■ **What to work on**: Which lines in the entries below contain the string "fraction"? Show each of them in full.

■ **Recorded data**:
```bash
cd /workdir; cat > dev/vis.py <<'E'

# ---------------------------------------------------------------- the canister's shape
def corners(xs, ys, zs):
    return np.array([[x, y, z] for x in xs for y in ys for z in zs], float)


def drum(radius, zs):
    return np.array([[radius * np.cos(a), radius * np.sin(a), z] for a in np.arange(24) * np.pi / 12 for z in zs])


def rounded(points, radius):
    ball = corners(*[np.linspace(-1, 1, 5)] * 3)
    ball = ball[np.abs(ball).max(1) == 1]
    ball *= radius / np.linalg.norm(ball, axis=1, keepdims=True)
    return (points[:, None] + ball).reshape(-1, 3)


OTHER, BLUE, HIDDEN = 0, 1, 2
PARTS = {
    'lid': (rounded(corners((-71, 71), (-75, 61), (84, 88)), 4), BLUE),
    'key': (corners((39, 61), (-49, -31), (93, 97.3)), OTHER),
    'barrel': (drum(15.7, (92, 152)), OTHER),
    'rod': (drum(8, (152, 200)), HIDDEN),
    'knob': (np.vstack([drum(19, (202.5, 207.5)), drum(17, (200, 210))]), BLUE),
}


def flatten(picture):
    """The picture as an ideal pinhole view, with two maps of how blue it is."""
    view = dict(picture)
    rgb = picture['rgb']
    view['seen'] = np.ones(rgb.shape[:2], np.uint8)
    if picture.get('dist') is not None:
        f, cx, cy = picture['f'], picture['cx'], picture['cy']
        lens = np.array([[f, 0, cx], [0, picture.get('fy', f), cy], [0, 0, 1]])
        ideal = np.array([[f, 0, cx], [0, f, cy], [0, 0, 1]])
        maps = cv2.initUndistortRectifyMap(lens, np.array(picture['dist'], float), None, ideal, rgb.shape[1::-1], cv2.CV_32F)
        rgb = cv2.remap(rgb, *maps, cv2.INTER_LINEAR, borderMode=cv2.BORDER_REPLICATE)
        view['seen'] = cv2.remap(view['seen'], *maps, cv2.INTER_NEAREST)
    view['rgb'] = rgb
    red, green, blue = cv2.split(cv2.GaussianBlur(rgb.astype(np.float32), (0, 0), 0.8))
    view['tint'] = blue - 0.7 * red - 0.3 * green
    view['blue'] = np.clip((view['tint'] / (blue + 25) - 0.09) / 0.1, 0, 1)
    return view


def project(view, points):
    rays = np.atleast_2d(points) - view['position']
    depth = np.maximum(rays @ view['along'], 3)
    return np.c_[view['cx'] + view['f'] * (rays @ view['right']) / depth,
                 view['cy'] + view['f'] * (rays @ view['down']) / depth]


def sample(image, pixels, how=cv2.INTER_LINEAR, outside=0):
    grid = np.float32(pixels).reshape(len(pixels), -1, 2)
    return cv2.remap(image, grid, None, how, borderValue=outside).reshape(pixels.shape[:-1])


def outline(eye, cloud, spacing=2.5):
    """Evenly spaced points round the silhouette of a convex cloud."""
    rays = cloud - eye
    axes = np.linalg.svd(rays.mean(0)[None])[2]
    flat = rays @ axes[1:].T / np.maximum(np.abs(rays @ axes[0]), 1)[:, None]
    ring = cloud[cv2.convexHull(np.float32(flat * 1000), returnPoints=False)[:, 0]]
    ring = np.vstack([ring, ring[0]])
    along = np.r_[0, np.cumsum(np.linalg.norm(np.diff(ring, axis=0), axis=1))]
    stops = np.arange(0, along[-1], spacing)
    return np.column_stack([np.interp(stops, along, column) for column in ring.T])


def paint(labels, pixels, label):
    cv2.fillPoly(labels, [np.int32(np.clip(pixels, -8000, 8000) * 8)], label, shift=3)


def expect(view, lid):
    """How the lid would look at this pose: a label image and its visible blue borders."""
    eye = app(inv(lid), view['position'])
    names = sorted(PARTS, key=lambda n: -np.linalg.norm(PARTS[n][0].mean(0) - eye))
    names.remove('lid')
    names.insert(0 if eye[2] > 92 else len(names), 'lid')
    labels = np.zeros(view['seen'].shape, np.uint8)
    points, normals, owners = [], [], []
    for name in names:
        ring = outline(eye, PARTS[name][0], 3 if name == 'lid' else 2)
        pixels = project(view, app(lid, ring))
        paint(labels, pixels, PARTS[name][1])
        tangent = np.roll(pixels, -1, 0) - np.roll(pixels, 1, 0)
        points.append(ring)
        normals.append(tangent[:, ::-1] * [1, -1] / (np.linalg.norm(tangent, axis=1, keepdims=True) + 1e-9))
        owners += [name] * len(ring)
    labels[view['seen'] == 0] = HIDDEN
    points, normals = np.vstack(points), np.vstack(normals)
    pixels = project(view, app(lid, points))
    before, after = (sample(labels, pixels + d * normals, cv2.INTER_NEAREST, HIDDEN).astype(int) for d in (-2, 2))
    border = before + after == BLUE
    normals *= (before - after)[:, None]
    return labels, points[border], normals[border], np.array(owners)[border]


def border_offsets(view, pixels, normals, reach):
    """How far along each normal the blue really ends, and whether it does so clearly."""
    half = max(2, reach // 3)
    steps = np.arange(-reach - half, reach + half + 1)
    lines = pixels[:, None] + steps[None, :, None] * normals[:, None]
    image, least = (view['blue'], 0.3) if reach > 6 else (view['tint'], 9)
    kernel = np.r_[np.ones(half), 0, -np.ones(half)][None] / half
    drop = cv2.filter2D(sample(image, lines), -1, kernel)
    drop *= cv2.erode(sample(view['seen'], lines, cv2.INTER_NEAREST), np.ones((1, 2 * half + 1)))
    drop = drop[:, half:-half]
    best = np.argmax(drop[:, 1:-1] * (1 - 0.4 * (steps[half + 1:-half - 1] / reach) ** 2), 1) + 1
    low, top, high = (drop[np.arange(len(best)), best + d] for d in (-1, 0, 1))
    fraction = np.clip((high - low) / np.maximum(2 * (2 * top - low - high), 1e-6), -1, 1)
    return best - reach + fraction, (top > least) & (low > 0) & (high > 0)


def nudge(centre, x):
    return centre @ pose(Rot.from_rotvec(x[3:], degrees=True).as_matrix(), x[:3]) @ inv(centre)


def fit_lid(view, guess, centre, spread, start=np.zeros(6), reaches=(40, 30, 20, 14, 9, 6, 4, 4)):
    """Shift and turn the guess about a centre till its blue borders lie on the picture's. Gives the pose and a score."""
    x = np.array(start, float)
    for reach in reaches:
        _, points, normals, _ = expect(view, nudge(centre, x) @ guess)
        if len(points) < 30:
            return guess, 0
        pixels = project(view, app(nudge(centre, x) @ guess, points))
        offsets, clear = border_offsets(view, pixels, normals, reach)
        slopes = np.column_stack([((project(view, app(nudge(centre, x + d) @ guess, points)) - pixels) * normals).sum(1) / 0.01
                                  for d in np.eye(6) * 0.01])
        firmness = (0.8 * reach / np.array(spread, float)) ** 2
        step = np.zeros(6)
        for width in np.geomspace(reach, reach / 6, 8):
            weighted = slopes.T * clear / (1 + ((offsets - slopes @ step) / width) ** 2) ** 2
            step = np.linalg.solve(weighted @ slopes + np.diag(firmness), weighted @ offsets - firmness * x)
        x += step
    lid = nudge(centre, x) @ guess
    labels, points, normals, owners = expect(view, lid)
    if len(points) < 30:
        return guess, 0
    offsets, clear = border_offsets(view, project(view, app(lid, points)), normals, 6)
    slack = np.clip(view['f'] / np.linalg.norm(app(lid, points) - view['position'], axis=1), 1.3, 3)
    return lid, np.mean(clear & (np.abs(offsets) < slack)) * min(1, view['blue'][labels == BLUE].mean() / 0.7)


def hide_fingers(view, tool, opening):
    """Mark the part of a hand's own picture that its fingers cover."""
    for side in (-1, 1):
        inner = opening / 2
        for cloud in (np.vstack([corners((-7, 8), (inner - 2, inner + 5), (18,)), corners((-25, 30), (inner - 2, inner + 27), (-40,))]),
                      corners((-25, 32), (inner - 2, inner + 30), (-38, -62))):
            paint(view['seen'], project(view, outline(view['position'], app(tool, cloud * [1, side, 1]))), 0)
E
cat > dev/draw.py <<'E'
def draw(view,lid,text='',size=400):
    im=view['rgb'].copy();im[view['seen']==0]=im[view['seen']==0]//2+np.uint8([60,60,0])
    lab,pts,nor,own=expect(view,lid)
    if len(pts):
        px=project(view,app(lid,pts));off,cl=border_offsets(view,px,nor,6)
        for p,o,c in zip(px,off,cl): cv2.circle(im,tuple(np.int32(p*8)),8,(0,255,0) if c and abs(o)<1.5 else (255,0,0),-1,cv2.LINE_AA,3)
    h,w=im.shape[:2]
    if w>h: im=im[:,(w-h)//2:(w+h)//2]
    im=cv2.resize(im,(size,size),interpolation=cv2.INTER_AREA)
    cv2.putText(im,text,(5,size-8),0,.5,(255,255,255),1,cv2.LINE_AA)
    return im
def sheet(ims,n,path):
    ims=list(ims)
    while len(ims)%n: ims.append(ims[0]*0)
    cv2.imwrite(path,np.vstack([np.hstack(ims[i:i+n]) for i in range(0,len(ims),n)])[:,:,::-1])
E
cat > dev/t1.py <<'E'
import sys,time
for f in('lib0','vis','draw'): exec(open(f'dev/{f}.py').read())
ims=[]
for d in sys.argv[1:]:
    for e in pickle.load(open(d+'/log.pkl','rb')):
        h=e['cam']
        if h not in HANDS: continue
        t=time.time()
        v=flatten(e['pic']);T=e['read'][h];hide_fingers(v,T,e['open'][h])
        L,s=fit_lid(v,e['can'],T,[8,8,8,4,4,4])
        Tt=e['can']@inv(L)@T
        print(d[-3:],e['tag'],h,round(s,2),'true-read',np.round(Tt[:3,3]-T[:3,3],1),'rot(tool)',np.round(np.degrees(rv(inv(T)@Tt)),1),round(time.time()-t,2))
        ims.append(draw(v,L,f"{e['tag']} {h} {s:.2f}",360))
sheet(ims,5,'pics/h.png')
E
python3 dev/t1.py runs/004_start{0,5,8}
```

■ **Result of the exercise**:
    fraction = np.clip((high - low) / np.maximum(2 * (2 * top - low - high), 1e-6), -1, 1)
    return best - reach + fraction, (top > least) & (low > 0) & (high > 0)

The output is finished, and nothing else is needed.